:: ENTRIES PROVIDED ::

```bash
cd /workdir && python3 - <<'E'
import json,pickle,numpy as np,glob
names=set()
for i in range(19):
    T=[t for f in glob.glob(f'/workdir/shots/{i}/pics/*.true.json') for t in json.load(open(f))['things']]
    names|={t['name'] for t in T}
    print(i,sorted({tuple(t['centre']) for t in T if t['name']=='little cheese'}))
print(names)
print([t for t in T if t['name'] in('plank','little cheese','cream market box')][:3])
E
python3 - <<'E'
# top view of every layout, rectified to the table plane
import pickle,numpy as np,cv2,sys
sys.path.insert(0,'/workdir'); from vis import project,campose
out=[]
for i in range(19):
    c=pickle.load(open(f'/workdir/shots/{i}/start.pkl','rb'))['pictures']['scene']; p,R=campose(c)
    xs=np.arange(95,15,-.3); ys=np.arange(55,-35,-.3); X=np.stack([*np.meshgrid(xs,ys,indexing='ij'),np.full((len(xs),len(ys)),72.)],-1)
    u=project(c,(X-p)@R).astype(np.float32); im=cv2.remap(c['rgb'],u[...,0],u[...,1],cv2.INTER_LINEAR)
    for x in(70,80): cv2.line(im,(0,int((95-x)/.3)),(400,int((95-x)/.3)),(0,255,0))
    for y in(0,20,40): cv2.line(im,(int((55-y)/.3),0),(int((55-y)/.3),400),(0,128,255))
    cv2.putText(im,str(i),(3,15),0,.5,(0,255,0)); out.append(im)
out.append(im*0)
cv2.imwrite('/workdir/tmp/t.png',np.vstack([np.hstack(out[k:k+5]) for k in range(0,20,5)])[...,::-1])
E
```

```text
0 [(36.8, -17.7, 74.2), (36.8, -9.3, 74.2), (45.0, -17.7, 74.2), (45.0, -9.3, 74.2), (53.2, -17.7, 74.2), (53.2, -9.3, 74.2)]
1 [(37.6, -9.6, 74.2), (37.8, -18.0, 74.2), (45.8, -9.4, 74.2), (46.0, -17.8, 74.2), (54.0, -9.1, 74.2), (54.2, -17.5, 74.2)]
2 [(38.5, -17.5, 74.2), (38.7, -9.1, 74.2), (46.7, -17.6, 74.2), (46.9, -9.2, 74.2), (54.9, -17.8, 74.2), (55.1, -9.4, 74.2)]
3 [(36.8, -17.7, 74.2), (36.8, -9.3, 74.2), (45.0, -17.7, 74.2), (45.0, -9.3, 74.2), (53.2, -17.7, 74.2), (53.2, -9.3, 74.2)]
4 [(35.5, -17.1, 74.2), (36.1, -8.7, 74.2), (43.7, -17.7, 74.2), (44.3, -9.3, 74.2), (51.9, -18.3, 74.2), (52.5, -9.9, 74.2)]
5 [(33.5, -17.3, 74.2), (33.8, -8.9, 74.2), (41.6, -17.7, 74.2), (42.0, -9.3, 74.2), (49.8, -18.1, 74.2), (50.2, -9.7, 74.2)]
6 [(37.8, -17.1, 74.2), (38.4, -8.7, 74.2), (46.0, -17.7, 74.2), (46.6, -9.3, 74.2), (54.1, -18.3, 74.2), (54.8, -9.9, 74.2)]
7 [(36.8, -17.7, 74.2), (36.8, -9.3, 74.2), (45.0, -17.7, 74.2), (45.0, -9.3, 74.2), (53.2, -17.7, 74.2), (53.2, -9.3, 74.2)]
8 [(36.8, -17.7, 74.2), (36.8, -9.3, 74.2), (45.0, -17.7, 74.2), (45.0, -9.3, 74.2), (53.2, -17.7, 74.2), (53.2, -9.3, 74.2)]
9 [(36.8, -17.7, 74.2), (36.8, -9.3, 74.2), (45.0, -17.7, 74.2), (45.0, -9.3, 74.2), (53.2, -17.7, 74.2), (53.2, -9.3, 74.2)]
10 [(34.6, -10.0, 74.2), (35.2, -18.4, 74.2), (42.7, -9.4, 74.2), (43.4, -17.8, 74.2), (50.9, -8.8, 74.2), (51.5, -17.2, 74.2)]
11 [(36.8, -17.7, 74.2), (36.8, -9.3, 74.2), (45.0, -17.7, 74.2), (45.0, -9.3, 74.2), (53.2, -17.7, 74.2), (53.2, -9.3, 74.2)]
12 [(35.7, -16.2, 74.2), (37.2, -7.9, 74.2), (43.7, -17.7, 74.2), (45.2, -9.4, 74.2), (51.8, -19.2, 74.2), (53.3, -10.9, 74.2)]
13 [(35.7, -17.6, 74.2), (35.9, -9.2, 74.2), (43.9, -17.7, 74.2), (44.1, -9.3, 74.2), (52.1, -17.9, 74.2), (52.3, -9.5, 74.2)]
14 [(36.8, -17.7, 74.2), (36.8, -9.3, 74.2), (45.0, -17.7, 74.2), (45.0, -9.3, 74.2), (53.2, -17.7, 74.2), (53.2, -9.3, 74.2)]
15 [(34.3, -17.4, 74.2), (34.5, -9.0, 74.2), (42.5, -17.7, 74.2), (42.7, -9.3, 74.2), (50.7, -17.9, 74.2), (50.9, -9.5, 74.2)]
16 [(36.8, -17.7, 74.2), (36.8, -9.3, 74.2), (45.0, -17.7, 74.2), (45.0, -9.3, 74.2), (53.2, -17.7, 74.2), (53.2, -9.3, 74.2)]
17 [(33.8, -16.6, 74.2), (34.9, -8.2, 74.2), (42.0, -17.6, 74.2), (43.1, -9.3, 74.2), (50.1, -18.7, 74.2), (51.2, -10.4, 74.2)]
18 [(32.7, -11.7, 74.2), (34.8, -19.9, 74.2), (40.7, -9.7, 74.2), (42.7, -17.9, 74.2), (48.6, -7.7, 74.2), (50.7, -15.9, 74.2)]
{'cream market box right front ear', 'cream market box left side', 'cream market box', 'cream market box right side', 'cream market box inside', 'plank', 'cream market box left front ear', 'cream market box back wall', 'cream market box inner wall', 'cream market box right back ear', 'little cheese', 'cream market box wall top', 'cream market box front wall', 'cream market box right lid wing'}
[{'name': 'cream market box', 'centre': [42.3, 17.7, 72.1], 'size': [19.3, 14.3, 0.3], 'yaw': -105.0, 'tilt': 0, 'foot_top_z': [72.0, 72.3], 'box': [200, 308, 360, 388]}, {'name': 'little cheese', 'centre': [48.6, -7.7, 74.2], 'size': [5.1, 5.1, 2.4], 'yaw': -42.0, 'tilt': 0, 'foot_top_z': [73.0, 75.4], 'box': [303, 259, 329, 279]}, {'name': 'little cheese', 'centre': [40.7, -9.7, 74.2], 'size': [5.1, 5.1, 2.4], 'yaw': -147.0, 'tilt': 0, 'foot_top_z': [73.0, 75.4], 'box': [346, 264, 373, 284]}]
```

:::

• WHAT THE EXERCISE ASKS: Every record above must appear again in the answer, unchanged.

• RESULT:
```bash
cd /workdir && python3 - <<'E'
import json,pickle,numpy as np,glob
names=set()
for i in range(19):
    T=[t for f in glob.glob(f'/workdir/shots/{i}/pics/*.true.json') for t in json.load(open(f))['things']]
    names|={t['name'] for t in T}
    print(i,sorted({tuple(t['centre']) for t in T if t['name']=='little cheese'}))
print(names)
print([t for t in T if t['name'] in('plank','little cheese','cream market box')][:3])
E
python3 - <<'E'
# top view of every layout, rectified to the table plane
import pickle,numpy as np,cv2,sys
sys.path.insert(0,'/workdir'); from vis import project,campose
out=[]
for i in range(19):
    c=pickle.load(open(f'/workdir/shots/{i}/start.pkl','rb'))['pictures']['scene']; p,R=campose(c)
    xs=np.arange(95,15,-.3); ys=np.arange(55,-35,-.3); X=np.stack([*np.meshgrid(xs,ys,indexing='ij'),np.full((len(xs),len(ys)),72.)],-1)
    u=project(c,(X-p)@R).astype(np.float32); im=cv2.remap(c['rgb'],u[...,0],u[...,1],cv2.INTER_LINEAR)
    for x in(70,80): cv2.line(im,(0,int((95-x)/.3)),(400,int((95-x)/.3)),(0,255,0))
    for y in(0,20,40): cv2.line(im,(int((55-y)/.3),0),(int((55-y)/.3),400),(0,128,255))
    cv2.putText(im,str(i),(3,15),0,.5,(0,255,0)); out.append(im)
out.append(im*0)
cv2.imwrite('/workdir/tmp/t.png',np.vstack([np.hstack(out[k:k+5]) for k in range(0,20,5)])[...,::-1])
E
```

```text
0 [(36.8, -17.7, 74.2), (36.8, -9.3, 74.2), (45.0, -17.7, 74.2), (45.0, -9.3, 74.2), (53.2, -17.7, 74.2), (53.2, -9.3, 74.2)]
1 [(37.6, -9.6, 74.2), (37.8, -18.0, 74.2), (45.8, -9.4, 74.2), (46.0, -17.8, 74.2), (54.0, -9.1, 74.2), (54.2, -17.5, 74.2)]
2 [(38.5, -17.5, 74.2), (38.7, -9.1, 74.2), (46.7, -17.6, 74.2), (46.9, -9.2, 74.2), (54.9, -17.8, 74.2), (55.1, -9.4, 74.2)]
3 [(36.8, -17.7, 74.2), (36.8, -9.3, 74.2), (45.0, -17.7, 74.2), (45.0, -9.3, 74.2), (53.2, -17.7, 74.2), (53.2, -9.3, 74.2)]
4 [(35.5, -17.1, 74.2), (36.1, -8.7, 74.2), (43.7, -17.7, 74.2), (44.3, -9.3, 74.2), (51.9, -18.3, 74.2), (52.5, -9.9, 74.2)]
5 [(33.5, -17.3, 74.2), (33.8, -8.9, 74.2), (41.6, -17.7, 74.2), (42.0, -9.3, 74.2), (49.8, -18.1, 74.2), (50.2, -9.7, 74.2)]
6 [(37.8, -17.1, 74.2), (38.4, -8.7, 74.2), (46.0, -17.7, 74.2), (46.6, -9.3, 74.2), (54.1, -18.3, 74.2), (54.8, -9.9, 74.2)]
7 [(36.8, -17.7, 74.2), (36.8, -9.3, 74.2), (45.0, -17.7, 74.2), (45.0, -9.3, 74.2), (53.2, -17.7, 74.2), (53.2, -9.3, 74.2)]
8 [(36.8, -17.7, 74.2), (36.8, -9.3, 74.2), (45.0, -17.7, 74.2), (45.0, -9.3, 74.2), (53.2, -17.7, 74.2), (53.2, -9.3, 74.2)]
9 [(36.8, -17.7, 74.2), (36.8, -9.3, 74.2), (45.0, -17.7, 74.2), (45.0, -9.3, 74.2), (53.2, -17.7, 74.2), (53.2, -9.3, 74.2)]
10 [(34.6, -10.0, 74.2), (35.2, -18.4, 74.2), (42.7, -9.4, 74.2), (43.4, -17.8, 74.2), (50.9, -8.8, 74.2), (51.5, -17.2, 74.2)]
11 [(36.8, -17.7, 74.2), (36.8, -9.3, 74.2), (45.0, -17.7, 74.2), (45.0, -9.3, 74.2), (53.2, -17.7, 74.2), (53.2, -9.3, 74.2)]
12 [(35.7, -16.2, 74.2), (37.2, -7.9, 74.2), (43.7, -17.7, 74.2), (45.2, -9.4, 74.2), (51.8, -19.2, 74.2), (53.3, -10.9, 74.2)]
13 [(35.7, -17.6, 74.2), (35.9, -9.2, 74.2), (43.9, -17.7, 74.2), (44.1, -9.3, 74.2), (52.1, -17.9, 74.2), (52.3, -9.5, 74.2)]
14 [(36.8, -17.7, 74.2), (36.8, -9.3, 74.2), (45.0, -17.7, 74.2), (45.0, -9.3, 74.2), (53.2, -17.7, 74.2), (53.2, -9.3, 74.2)]
15 [(34.3, -17.4, 74.2), (34.5, -9.0, 74.2), (42.5, -17.7, 74.2), (42.7, -9.3, 74.2), (50.7, -17.9, 74.2), (50.9, -9.5, 74.2)]
16 [(36.8, -17.7, 74.2), (36.8, -9.3, 74.2), (45.0, -17.7, 74.2), (45.0, -9.3, 74.2), (53.2, -17.7, 74.2), (53.2, -9.3, 74.2)]
17 [(33.8, -16.6, 74.2), (34.9, -8.2, 74.2), (42.0, -17.6, 74.2), (43.1, -9.3, 74.2), (50.1, -18.7, 74.2), (51.2, -10.4, 74.2)]
18 [(32.7, -11.7, 74.2), (34.8, -19.9, 74.2), (40.7, -9.7, 74.2), (42.7, -17.9, 74.2), (48.6, -7.7, 74.2), (50.7, -15.9, 74.2)]
{'cream market box right front ear', 'cream market box left side', 'cream market box', 'cream market box right side', 'cream market box inside', 'plank', 'cream market box left front ear', 'cream market box back wall', 'cream market box inner wall', 'cream market box right back ear', 'little cheese', 'cream market box wall top', 'cream market box front wall', 'cream market box right lid wing'}
[{'name': 'cream market box', 'centre': [42.3, 17.7, 72.1], 'size': [19.3, 14.3, 0.3], 'yaw': -105.0, 'tilt': 0, 'foot_top_z': [72.0, 72.3], 'box': [200, 308, 360, 388]}, {'name': 'little cheese', 'centre': [48.6, -7.7, 74.2], 'size': [5.1, 5.1, 2.4], 'yaw': -42.0, 'tilt': 0, 'foot_top_z': [73.0, 75.4], 'box': [303, 259, 329, 279]}, {'name': 'little cheese', 'centre': [40.7, -9.7, 74.2], 'size': [5.1, 5.1, 2.4], 'yaw': -147.0, 'tilt': 0, 'foot_top_z': [73.0, 75.4], 'box': [346, 264, 373, 284]}]
```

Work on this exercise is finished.